センダンを出て、途中何度か休憩しながら、日が沈みかけた頃、ようやく街道の先に宿場町コンシの灯りが見えてきた。こんな長距離を歩いたのは初めてで、メイファンの足はすでに棒のようになっている。なんとか気力を振り絞って前へ進んでいた。

 メイファンの足腰が疲れ果てていることは、ワンリーにも気づかれているらしい。たびたび抱き上げようとするのを丁重にお断りした。
 抱き上げられるのは困るけど、あまりに疲れすぎていて麒麟の背に乗せてもらえるならいいのにと思ってしまう。
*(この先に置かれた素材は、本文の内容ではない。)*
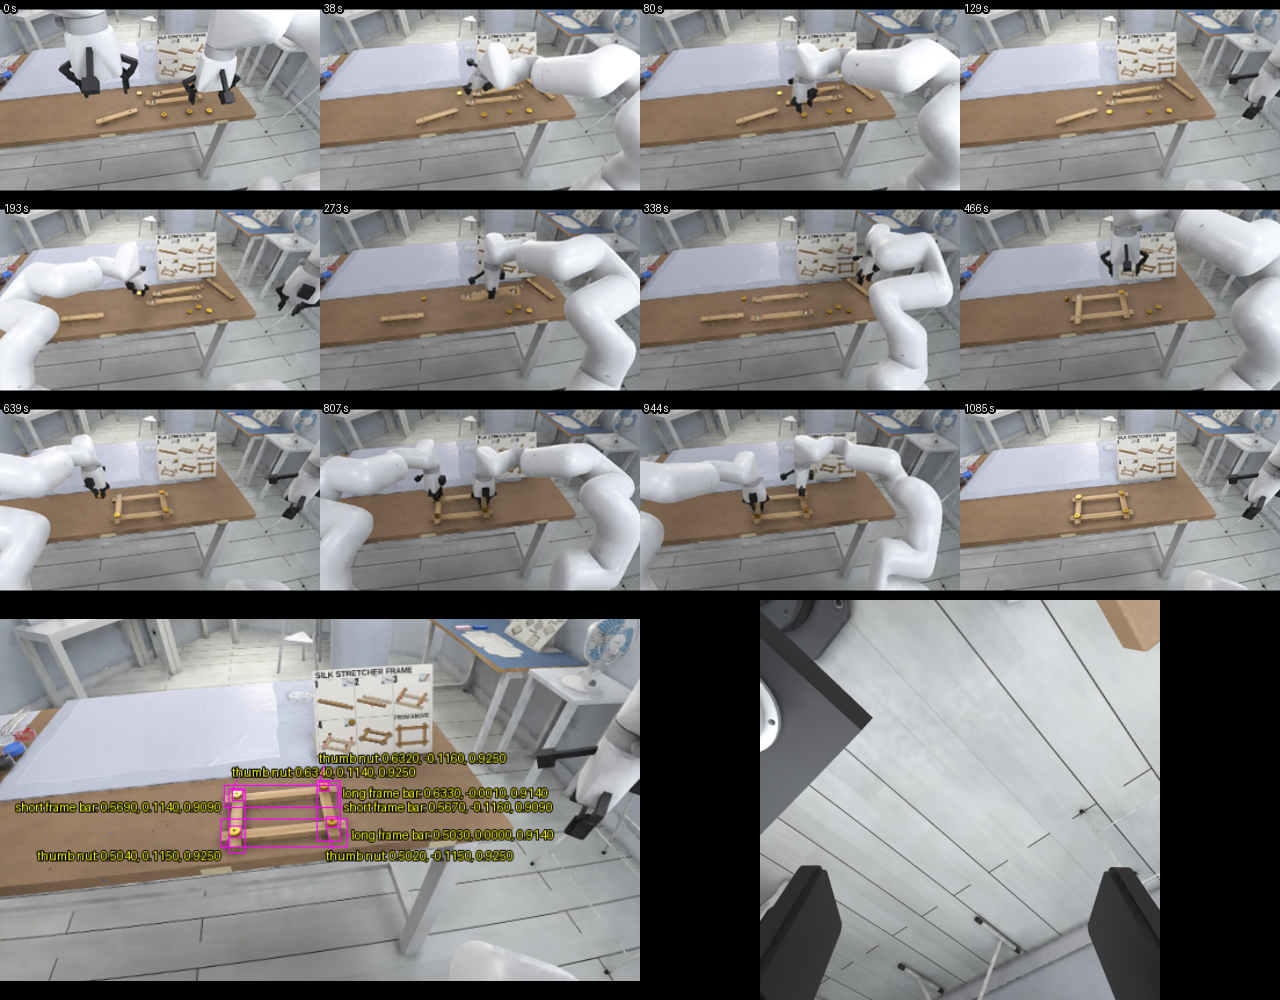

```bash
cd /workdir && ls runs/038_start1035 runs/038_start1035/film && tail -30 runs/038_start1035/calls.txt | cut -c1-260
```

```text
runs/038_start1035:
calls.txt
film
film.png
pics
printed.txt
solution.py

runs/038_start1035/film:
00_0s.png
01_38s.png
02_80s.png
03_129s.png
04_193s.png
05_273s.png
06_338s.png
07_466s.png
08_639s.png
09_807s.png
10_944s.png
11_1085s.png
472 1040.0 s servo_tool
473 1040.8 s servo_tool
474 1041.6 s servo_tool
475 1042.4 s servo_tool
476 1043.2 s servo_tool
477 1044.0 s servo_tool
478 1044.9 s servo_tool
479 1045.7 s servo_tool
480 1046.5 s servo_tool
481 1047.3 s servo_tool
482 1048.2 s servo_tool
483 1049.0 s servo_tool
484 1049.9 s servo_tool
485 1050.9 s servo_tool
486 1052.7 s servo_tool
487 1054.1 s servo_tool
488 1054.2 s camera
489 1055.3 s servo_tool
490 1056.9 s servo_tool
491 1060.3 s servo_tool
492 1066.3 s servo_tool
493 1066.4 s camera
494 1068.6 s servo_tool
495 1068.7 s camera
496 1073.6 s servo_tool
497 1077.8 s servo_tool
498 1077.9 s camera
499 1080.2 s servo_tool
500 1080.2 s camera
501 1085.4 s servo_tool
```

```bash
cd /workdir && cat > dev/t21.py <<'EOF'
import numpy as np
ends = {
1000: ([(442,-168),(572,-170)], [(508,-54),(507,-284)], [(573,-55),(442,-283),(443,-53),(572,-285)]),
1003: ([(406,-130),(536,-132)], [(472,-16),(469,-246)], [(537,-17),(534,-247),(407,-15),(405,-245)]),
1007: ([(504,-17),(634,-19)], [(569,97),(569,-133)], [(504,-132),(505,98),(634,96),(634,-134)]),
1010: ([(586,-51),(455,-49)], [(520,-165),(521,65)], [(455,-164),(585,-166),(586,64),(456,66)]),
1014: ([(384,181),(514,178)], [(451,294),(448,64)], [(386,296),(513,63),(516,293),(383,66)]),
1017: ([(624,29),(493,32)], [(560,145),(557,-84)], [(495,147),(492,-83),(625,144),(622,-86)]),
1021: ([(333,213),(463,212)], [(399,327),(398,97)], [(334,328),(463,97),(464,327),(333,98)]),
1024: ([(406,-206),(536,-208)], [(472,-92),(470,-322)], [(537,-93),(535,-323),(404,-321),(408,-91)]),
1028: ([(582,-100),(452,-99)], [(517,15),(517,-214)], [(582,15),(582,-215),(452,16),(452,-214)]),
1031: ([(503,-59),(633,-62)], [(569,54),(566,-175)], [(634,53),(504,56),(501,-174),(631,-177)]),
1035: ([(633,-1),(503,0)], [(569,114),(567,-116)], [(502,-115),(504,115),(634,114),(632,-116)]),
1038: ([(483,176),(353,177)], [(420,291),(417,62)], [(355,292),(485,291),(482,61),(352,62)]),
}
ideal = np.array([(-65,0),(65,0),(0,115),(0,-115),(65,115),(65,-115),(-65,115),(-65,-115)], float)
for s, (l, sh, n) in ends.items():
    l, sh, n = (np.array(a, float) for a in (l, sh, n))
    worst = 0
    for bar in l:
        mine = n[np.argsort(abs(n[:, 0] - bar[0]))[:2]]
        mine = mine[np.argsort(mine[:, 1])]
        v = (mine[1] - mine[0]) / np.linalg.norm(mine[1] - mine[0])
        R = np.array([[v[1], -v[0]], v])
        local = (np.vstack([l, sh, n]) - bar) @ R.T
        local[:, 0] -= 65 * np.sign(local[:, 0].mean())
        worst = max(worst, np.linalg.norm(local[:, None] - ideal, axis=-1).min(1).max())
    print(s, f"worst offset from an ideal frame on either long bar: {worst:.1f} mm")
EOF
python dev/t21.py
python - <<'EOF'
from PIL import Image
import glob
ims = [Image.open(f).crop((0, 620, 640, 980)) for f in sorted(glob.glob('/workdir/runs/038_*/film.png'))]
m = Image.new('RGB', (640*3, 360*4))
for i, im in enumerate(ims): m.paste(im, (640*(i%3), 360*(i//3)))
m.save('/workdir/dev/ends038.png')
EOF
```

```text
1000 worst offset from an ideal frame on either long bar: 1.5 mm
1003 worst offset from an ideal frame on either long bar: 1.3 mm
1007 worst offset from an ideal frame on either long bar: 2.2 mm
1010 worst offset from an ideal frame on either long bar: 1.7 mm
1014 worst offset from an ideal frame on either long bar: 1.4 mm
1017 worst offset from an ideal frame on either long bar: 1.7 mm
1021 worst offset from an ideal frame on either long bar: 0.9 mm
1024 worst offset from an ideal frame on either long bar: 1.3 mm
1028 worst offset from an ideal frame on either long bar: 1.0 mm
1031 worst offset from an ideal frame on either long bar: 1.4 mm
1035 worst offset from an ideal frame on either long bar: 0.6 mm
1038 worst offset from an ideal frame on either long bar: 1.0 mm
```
 目立ちたくないから人の姿で歩いて行くとワンリーは言っていた。けれどワンリーは姿を消すことができる。姿を消していれば麒麟の姿で走っていても、かまわないのではないだろうか。
 ちょっと気になって聞いてみると、ワンリーは申し訳なさそうに苦笑する。

「人には見えないが、魔獣には見えるのだ。人の姿で人の中に紛れている方が魔獣からは目立たない」

 そうだった。目立ちたくないのは人に対してではなく、魔獣に対してだった。ゆうべ魔獣に襲われたばかりなのに、すっかり忘れている緊張感のない自分にあきれる。小さくため息をこぼすメイファンの腕をワンリーが掴んだ。

「俺の背に乗りたいならおぶってやろう。やはり疲れているのだろう?」
「いえ、大丈夫です。町もすぐそこですから」
「遠慮するな」

 確かに疲れてはいるが歩けないほど体調を崩しているわけでもケガをしているわけでもない。なのに子どものようにおぶってもらって町に入るのは恥ずかしい。
 すっかり暗くなってしまった街道の隅で押し問答を続けていると、突然路傍の藪がガサガサと音を立てた。